According to UAMS’ “Team Transformation” page on its internal website, the hospital has engaged a consulting firm called Huron, which describes itself on its website as “a global professional services firm that collaborates with clients to put possible into practice by creating sound strategies, optimizing operations, accelerating digital transformation, and empowering businesses and their people to own their future.”

According to a source, Patterson conducted a town hall meeting with employees on July 18. During that meeting Patterson answered a question about the hospital’s finances and what recommendations Huron had made regarding cost savings.

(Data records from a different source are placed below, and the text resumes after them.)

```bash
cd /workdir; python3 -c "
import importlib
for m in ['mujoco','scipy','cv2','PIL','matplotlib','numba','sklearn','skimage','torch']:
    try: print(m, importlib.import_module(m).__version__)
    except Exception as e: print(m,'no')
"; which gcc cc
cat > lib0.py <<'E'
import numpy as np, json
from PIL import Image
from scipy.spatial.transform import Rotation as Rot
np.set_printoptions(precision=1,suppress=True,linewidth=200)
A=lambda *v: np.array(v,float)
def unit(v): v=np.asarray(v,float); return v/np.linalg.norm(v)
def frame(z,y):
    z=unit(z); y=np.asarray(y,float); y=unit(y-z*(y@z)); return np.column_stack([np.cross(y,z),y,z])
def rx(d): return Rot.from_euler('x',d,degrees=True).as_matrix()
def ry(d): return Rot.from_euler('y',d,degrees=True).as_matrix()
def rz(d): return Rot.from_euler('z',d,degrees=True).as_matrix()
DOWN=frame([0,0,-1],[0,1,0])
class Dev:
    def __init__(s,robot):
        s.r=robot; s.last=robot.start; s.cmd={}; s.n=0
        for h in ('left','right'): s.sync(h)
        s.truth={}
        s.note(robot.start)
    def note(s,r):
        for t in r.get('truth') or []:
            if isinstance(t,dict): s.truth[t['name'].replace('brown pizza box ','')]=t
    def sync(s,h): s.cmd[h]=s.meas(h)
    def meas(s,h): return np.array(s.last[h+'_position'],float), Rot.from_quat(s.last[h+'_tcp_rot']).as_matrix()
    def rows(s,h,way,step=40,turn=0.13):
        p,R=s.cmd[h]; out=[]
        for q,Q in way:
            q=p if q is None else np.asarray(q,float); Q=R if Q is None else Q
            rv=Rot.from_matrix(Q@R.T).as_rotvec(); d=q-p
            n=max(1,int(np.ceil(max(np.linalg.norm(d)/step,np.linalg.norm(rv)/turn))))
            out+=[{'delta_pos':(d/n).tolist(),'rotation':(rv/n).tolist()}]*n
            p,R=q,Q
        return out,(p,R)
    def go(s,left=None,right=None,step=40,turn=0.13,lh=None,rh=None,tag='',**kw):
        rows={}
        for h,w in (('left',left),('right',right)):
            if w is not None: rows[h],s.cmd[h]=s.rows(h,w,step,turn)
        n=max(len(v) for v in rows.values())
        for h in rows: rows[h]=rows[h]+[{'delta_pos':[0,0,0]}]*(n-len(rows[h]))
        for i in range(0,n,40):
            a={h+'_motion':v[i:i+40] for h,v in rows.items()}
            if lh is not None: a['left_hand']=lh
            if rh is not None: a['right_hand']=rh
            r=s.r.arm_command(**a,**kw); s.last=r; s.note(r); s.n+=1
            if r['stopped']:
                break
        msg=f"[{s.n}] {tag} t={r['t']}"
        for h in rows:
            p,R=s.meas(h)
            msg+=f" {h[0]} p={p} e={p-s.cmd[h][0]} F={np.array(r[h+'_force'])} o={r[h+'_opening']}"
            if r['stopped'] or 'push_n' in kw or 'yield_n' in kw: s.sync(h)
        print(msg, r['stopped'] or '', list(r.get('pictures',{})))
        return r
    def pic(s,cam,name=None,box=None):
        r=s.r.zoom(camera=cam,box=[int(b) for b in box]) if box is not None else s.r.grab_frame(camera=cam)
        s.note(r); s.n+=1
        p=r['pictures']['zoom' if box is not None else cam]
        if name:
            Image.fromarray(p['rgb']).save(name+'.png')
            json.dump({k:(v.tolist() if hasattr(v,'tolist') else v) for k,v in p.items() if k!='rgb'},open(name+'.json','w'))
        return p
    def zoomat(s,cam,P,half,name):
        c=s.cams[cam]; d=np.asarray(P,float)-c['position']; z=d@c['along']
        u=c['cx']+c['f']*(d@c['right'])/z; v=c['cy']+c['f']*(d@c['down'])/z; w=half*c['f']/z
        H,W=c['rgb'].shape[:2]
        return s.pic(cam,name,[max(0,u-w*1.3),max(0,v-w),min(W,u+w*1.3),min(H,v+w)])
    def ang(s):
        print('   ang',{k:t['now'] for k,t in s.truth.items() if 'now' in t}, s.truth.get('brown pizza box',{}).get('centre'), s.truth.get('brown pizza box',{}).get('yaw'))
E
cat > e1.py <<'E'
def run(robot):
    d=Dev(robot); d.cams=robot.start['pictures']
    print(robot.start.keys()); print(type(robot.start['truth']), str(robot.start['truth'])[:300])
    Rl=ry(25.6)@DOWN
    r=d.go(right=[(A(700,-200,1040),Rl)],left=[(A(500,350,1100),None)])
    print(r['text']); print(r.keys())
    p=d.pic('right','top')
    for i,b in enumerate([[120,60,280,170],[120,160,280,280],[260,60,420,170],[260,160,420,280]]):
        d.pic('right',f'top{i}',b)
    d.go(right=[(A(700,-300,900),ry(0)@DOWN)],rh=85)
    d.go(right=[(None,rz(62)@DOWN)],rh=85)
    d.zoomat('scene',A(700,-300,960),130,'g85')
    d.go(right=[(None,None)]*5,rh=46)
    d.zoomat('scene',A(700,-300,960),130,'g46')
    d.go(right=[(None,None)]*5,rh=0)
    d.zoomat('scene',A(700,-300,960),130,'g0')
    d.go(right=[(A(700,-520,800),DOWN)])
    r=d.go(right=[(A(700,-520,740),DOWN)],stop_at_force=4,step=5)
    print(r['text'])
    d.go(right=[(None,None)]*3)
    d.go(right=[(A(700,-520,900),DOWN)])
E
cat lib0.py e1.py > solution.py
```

“So we can’t continue on the glide path that we are currently on financially and feel confident that we can do the bare minimum, which is meeting payroll each month — but more importantly, reach our Vision 2029 goal to have everyone at market-competitive salaries across the organization,” Patterson said. “And I realize, and you all know, that we’re not there yet in many, many areas. So, the engagement with Huron is an important part of helping us to identify cost savings.”

Since the covid-19 pandemic reached the United States in 2020, “most every hospital in the state” has faced similar problems, according to Bo Ryell, president and CEO of the Arkansas Hospital Association.

“All revenues have remained relatively flat,” Ryell said. “So they’re all facing those losses, and it’s a significant issue for Arkansas hospitals going forward. They’ve done a great job of reducing expenses, but inflation and a lack of revenue increases from Medicare, Medicaid or commercial insurance has created these losses.”

As for contract labor in the wake of covid surges, Ryell said “every hospital worked towards reducing [it] through travel nurses and travel health care personnel. That was a great way to reduce those expenses and that’s been a focus of every hospital is to reduce those as much as possible.”

Ryell said the association has worked to increase Medicaid's payments to hospitals, which he said haven't been increased “in a very long time.”

In addition, more than 82,000 Arkansans lost their Medicaid coverage in July. That included 39,967 Arkansans whose coverage had been extended previously because of special eligibility rules during the federal covid-19 public health emergency, and 42,312 others whose coverage was discontinued as part of normal operations, according to the Arkansas Department of Human Services.

The figures reflect the fourth month of Medicaid eligibility redeterminations after the end of the continuous coverage requirement that was in effect during the public health emergency.

Ryell said the American Hospital Association has also worked to implement increases in Medicare payments nationwide.

“But individually, you’ve seen negotiations between hospital and commercial insurers, such as United, to try to bring revenue back up to market levels in comparison with other hospitals or other states,” Ryell said.

Information for this article was contributed by Tony Holt of the Arkansas Democrat-Gazette.